(JACKSON, Miss.) – Most people go through their entire life never meeting a head of state, but Jackson State University chemistry professor Jerzy Leszczynski will soon be able to boast that he’s met two world leaders: U.S. President Barack Obama and Polish President Bronislaw Komorowski.
Leszczynski, who leads the Interdisciplinary Center for Nanotoxicity at JSU, was honored by Obama at the White House last year with the coveted Presidential Award for Excellence in Science, Mathematics and Engineering Mentoring.

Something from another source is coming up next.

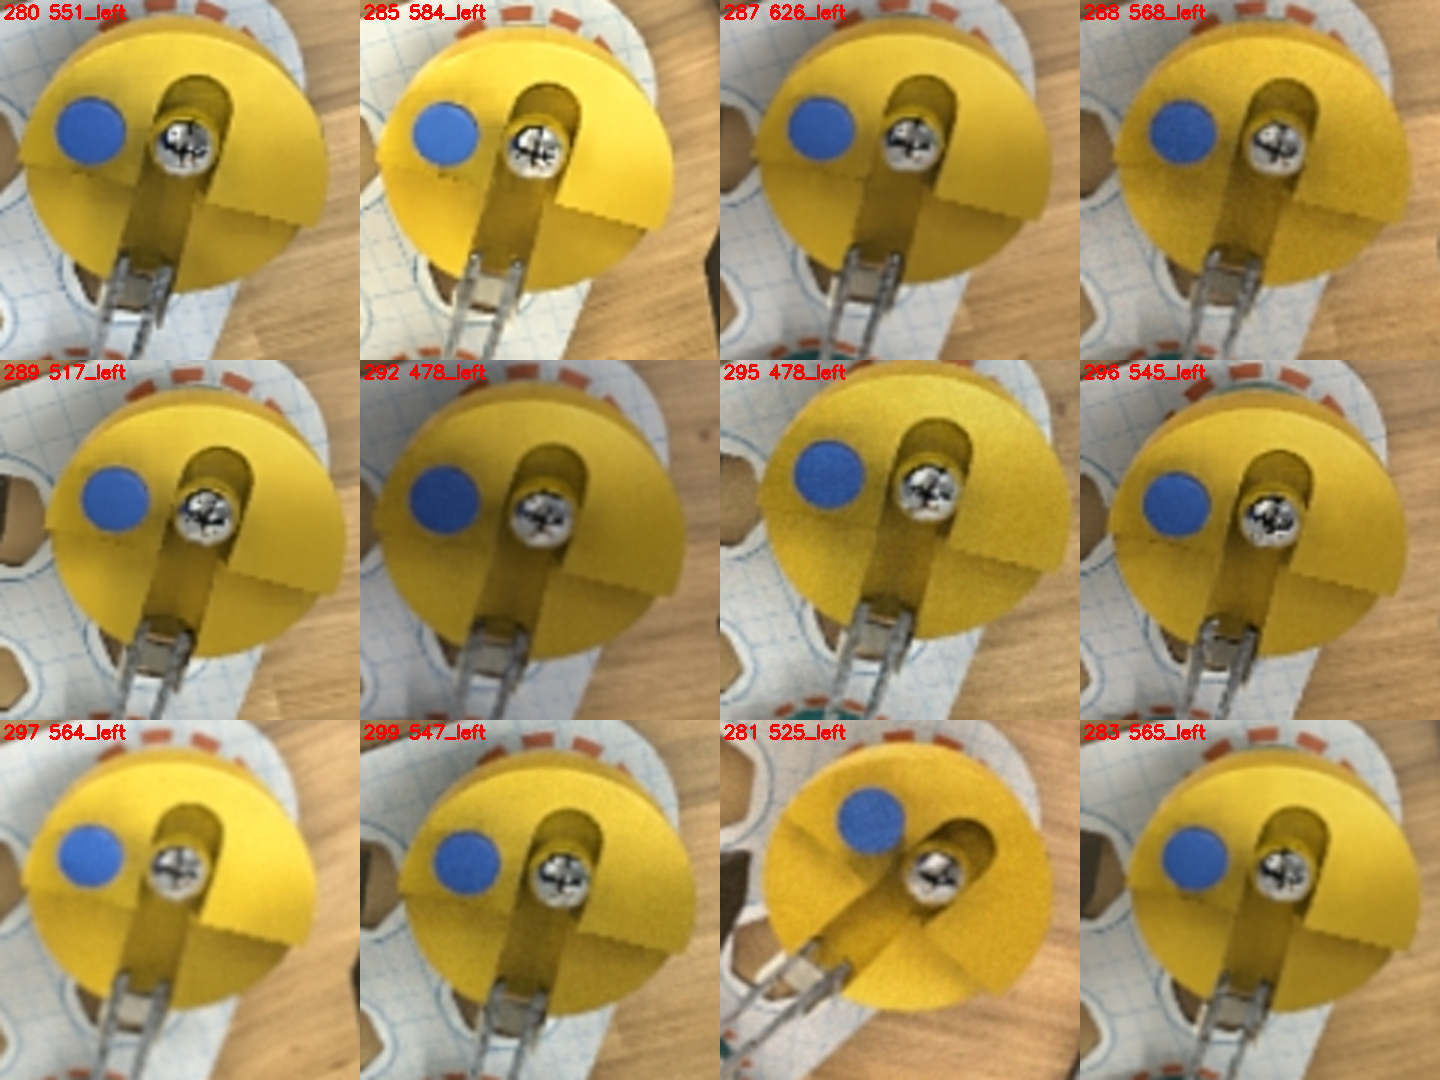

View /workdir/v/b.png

Now the chemistry professor has received an invitation to visit the Polish presidential palace to receive the title “professor.”
“In some European countries, they have the title of professor, which is the highest title you can get,” said Leszczynski, a native of Poland who earned his Ph.D. in chemistry in 1975. “The title stays with you for your whole life.”

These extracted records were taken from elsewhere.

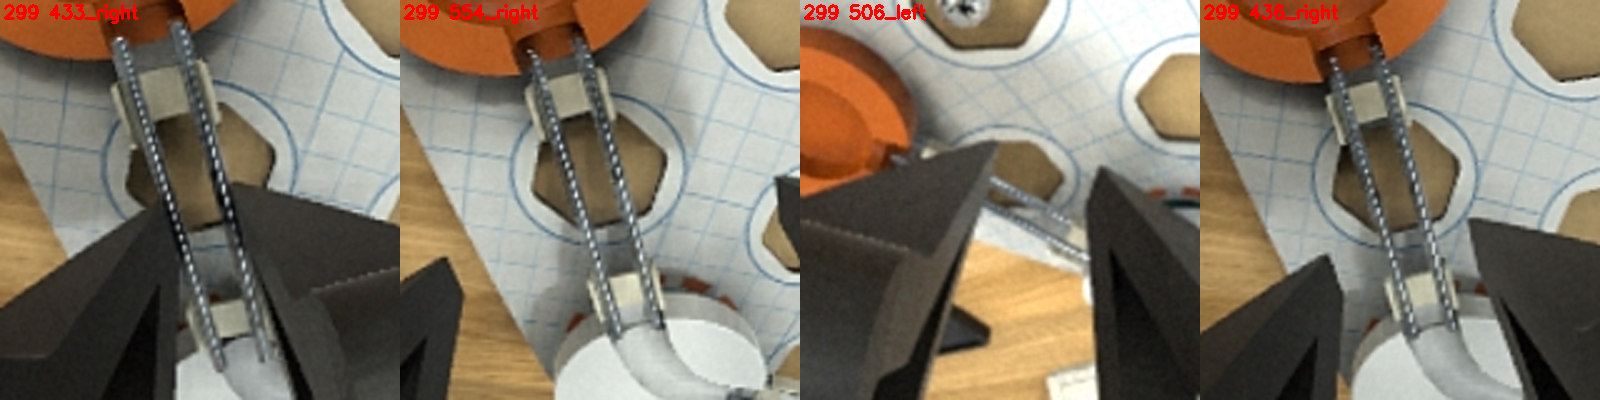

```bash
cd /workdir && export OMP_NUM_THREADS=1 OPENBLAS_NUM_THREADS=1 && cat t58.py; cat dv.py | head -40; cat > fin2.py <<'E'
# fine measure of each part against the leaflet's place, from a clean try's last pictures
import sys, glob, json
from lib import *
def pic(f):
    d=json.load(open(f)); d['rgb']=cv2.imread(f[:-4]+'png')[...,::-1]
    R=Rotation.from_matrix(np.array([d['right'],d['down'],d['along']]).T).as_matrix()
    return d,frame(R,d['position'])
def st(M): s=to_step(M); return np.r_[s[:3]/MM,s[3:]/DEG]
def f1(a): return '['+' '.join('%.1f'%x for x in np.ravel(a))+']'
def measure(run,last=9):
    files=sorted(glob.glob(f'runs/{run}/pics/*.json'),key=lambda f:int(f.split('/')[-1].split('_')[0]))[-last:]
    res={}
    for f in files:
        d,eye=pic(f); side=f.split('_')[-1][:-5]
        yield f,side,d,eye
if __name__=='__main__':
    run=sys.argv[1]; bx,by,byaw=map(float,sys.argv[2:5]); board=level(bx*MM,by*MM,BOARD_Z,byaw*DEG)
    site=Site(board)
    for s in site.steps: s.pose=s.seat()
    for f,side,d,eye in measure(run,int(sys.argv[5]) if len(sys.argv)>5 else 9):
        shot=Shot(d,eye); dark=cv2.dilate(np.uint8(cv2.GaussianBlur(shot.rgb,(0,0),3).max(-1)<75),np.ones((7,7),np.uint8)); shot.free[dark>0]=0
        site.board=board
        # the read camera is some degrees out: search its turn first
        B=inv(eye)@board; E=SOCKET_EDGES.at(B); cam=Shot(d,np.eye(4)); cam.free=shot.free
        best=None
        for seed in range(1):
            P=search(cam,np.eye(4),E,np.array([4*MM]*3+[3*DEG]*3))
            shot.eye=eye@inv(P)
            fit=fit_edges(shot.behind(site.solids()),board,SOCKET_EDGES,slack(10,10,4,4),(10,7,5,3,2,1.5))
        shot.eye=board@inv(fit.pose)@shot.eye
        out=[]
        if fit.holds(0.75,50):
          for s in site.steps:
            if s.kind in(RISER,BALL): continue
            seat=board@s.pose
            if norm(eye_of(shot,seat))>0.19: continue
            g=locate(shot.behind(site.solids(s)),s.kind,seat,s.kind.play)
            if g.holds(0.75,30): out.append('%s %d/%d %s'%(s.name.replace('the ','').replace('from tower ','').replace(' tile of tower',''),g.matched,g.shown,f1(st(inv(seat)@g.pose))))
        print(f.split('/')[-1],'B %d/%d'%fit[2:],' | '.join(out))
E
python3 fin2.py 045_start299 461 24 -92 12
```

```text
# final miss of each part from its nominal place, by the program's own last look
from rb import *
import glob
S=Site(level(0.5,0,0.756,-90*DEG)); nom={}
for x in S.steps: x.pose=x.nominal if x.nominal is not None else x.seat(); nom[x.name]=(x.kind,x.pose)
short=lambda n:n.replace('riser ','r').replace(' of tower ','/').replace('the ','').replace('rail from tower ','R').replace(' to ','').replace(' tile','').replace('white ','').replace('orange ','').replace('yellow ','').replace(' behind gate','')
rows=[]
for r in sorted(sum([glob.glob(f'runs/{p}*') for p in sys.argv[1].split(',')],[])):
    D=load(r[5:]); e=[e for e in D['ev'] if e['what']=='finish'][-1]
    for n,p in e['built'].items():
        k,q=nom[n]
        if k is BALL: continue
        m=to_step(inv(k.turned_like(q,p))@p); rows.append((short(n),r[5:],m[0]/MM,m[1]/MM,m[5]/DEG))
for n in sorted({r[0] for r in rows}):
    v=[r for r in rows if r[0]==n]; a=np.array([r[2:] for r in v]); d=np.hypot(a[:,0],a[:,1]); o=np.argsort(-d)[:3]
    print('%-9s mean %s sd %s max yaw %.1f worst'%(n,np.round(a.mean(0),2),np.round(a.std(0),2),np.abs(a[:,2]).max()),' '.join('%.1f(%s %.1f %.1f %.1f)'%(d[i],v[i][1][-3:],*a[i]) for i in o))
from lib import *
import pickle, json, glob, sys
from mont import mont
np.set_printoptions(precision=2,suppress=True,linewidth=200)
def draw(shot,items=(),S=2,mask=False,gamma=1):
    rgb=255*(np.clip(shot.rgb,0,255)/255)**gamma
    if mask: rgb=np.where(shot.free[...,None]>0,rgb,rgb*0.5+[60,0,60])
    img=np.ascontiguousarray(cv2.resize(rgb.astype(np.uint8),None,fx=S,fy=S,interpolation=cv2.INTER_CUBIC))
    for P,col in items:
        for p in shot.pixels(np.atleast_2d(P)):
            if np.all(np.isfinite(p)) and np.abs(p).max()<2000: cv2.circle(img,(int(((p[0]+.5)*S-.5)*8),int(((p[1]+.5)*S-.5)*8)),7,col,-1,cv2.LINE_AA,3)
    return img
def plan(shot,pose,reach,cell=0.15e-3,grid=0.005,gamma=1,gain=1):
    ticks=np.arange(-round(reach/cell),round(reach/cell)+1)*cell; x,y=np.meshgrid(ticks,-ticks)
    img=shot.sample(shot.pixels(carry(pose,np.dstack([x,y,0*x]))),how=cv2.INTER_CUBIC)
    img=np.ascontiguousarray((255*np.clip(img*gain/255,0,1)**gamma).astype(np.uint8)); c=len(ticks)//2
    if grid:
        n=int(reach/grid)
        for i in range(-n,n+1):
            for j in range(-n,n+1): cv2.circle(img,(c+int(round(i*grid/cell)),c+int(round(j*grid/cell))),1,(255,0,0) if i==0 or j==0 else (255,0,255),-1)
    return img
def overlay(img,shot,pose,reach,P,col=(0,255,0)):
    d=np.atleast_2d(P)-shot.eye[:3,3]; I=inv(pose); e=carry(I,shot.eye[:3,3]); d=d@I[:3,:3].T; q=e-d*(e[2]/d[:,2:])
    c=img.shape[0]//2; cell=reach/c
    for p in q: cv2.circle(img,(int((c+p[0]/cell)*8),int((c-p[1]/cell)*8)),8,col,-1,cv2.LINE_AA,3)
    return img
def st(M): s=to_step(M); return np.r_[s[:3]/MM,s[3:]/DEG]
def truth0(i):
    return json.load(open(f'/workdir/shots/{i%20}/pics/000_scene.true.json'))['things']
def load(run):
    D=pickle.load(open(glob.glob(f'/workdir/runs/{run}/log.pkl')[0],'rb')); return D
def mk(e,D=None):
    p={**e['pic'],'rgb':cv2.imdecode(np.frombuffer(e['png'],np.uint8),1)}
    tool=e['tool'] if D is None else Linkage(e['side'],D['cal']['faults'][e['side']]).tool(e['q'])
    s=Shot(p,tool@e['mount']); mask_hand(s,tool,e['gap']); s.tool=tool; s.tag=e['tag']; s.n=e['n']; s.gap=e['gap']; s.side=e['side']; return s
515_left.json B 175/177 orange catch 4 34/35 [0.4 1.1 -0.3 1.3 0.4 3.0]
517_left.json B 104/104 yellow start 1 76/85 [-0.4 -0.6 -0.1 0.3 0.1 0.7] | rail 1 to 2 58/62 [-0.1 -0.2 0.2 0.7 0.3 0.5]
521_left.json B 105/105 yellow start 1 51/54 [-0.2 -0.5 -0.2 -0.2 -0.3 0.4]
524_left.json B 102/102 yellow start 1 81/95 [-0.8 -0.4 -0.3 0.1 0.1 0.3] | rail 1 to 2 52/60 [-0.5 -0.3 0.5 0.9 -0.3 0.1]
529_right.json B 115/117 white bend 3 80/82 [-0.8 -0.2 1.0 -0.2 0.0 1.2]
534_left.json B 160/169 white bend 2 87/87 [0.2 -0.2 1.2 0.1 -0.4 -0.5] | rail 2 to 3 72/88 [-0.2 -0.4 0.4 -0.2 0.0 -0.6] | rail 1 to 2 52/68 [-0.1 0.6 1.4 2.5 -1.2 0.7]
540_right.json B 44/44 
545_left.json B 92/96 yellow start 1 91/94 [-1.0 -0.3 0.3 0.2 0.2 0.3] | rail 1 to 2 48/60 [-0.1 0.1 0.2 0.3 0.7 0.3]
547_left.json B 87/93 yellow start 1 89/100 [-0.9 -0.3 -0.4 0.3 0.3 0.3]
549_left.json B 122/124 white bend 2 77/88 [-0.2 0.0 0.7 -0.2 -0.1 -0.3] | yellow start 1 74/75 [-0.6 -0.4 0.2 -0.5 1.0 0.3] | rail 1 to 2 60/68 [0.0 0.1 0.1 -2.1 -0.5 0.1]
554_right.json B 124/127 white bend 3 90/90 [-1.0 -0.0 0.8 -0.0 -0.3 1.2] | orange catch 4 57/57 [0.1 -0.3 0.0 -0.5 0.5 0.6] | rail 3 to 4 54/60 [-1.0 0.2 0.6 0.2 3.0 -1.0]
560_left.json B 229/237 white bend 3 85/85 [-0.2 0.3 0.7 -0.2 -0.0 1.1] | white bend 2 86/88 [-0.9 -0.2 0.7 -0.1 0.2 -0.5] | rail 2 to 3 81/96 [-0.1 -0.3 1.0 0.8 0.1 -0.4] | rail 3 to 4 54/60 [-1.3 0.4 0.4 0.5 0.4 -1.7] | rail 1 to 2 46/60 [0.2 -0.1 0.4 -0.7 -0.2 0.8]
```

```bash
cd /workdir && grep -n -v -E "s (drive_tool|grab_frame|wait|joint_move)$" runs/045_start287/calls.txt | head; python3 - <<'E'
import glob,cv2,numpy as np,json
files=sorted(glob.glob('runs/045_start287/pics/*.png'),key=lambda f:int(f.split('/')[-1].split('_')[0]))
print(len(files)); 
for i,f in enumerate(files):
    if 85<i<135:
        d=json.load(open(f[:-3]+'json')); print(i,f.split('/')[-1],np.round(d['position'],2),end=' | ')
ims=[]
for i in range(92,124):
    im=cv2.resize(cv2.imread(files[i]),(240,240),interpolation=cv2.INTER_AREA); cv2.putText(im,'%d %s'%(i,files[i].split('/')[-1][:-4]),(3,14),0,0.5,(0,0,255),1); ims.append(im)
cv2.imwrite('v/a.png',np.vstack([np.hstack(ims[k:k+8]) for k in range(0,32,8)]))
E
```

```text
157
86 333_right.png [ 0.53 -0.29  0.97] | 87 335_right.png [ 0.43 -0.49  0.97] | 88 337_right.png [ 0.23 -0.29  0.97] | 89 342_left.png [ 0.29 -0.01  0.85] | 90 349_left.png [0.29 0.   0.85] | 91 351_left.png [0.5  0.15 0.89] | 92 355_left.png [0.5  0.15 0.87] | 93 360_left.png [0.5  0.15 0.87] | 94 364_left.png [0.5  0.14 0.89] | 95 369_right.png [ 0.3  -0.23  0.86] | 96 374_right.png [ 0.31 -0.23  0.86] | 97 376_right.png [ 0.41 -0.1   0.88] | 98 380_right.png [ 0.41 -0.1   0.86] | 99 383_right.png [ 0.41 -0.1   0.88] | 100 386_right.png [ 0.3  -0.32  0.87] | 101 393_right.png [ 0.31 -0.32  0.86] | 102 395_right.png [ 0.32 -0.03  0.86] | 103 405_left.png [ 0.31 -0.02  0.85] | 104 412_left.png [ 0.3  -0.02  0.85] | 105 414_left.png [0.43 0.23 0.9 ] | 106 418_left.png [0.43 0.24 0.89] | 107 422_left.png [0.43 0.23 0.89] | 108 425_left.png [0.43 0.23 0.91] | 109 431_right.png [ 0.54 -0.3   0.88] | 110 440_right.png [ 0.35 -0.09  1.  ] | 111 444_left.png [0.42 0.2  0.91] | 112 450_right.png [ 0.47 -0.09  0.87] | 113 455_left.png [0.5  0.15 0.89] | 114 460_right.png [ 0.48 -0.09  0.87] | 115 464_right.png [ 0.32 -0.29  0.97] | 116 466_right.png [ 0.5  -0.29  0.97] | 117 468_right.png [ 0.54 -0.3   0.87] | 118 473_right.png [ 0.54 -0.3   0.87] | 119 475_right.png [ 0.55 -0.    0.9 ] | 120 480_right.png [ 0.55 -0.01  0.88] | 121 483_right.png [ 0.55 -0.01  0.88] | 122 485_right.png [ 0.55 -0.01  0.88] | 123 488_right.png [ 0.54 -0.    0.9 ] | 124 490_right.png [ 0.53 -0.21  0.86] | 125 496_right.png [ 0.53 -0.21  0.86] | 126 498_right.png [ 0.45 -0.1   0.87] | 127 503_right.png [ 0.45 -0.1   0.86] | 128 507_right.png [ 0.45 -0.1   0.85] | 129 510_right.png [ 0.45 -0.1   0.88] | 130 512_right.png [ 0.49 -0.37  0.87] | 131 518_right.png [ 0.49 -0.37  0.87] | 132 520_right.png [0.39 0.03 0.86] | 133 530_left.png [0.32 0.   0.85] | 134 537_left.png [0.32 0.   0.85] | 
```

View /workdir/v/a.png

Leszczynski’s colleagues in Poland nominated him for his native country’s highest academic honor more than two years ago. After many levels of review, he was chosen to receive the highly selective honor. Less than 400 people (including three to five researchers working outside Poland) a year achieve the status of professor in Poland, which has a population close to 39 million.
“I’m very happy because I left Poland about 25 years ago, but I have a strong Polish connection,” said Leszczynski, who in 2007 received the prestigious Marie Curie medal from the Polish Chemical Society. “It’s very nice to hear that the Polish government recognizes my achievements in the United States.”
The invitation from the Polish president came on the same day that Leszczynski received notice that his second paper within five months will be published in one of the world’s most prestigious scientific publications, the journal Nature Nanotechnology. According to the Journal Citation Report Science Edition, Nature is the most highly cited interdisciplinary science journal in the world.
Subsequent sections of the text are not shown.